イギリスのリメンバランス・デイ(Rememberance Day。詳細はぐぐってもらうとして、簡単にいうと、戦没者を悼む日)の頃、ロイヤル・アルバート・ホールで開催される、戦勝国らしい威風堂々として華やかなセレモニーでも、
昨年、2017年はゲストシンガーとして登場したしなぁ。
ここに登場する、ってことは一部の層だけでなく国民に広く知られていることが前提、なわけで。
で、ふと思い出したこと。
メルC、今もあるかどうか不明ですが、
腕に“女力”ってタトゥーを入れていました。
これって、彼女がスパイス・ガールズとして登場した、1990年代の象徴でもあり、
ガールパワー/Girl Power、つまり、「女(の子)は独立した存在で、たくましいのよ」というメッセージの発信でもあるのです。

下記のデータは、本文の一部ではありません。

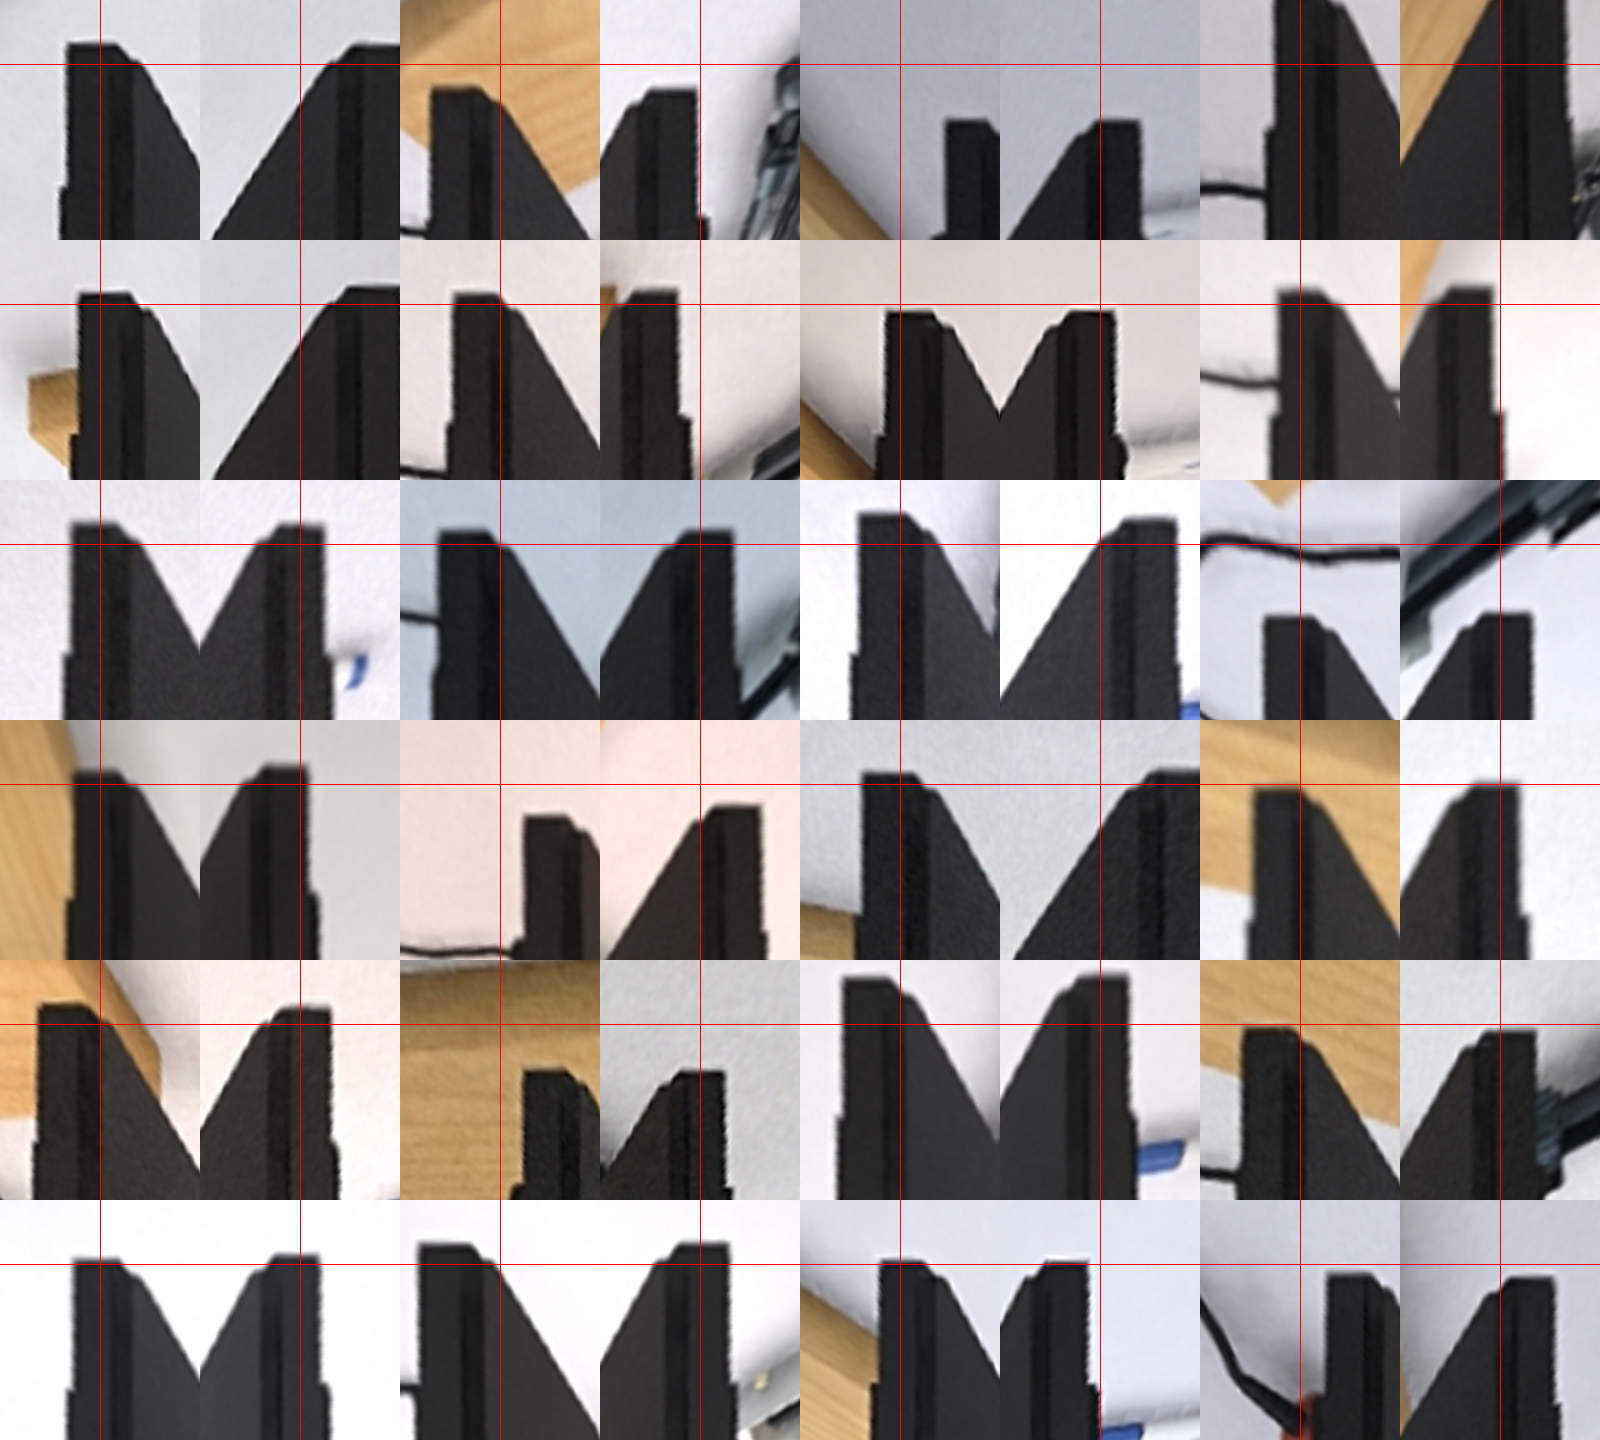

1990年代には、ビキニ・キル/Bikini Killやライオット・ガール/Riot Grrrlが登場し、そんな溌剌としたパワーがみなぎっていたんですよね〜。
それは脈々と受け継がれ、ロシアのプッシー・ライオット/Pussy Riotの一連の騒動とか(最近おとなしいけど)、その文脈上であるのかな〜、と思うのです。
現に、2001年には、オックスフォード英語辞典には「パワーを行使する女の子、その様。野心、自己主張、個人主義に現れた少女と若い女性の自立的態度。より広範に(特にスローガンとして)使用されるが、この言葉は特にポピュラー音楽に繰り返し関連付けられる。最も注目すべきは1990年代半ばに、アメリカ合衆国で短期間で著名な「ライオット・ガール」運動が行われたことである。1990年代後半にはイギリスの女性グループ、スパイス・ガールズと結びついた。」という定義で追加されたってことだし。
現在、ガールパワーは当たり前になり、女の子に限らず、もっと広く、社会的、性的マイノリティにその動きが移っているのが、現状かな〜と感じます。
翻って、日本。
私は“女子力”という言葉をこの世から抹殺したいのですが、
これって要は“性的役割を担え”ってことですよね。
“家事能力があり、かつ異性受けする言動、を身につけろ”“男受けする存在になれ”ってね。
で、この“女子力”をそのまま言葉を英語に置き換えると、先の“ガールパワー/Giirl Power”になるんだけど。
意味は180°違うんですよねぇ。
使っている人たちも、自虐的だったりするんだろうけど、フラットじゃない世の中にうまくのっかっている、うまくのっかるのが賢い、って空気も好きじゃない。
そんなこといちいち気にしない世の中がいいなぁ。
数年前、某男性スポーツ選手の「好きな女性のタイプは、三歩下がってついてくる人」という発言をきいて、のけぞりそうになりましたが、
(そして、それを嬉々として伝えるメディアにも二度びっくり)、
まだ、当時30歳前後の若い男性がこんなことを言うなんて!
(もっとも、今どきスポーツ選手に、本筋とはまったく関係のないこんな質問をすることにもびっくり!)
日頃、今の20〜30代の若い男性はフラットで、気配りもできていいなぁ(お茶を淹れる、飛行機で荷物をとってくれるetc)、なのに。
いろんな考えの人がいていいんだけど、そういう発言を、仮に思っていても、今日日堂々とするってことにがっかり!
日本のなにも変わっていない、むしろ後退すらしているような空気を象徴しているようで、この流れって一体どこから来るんだろう?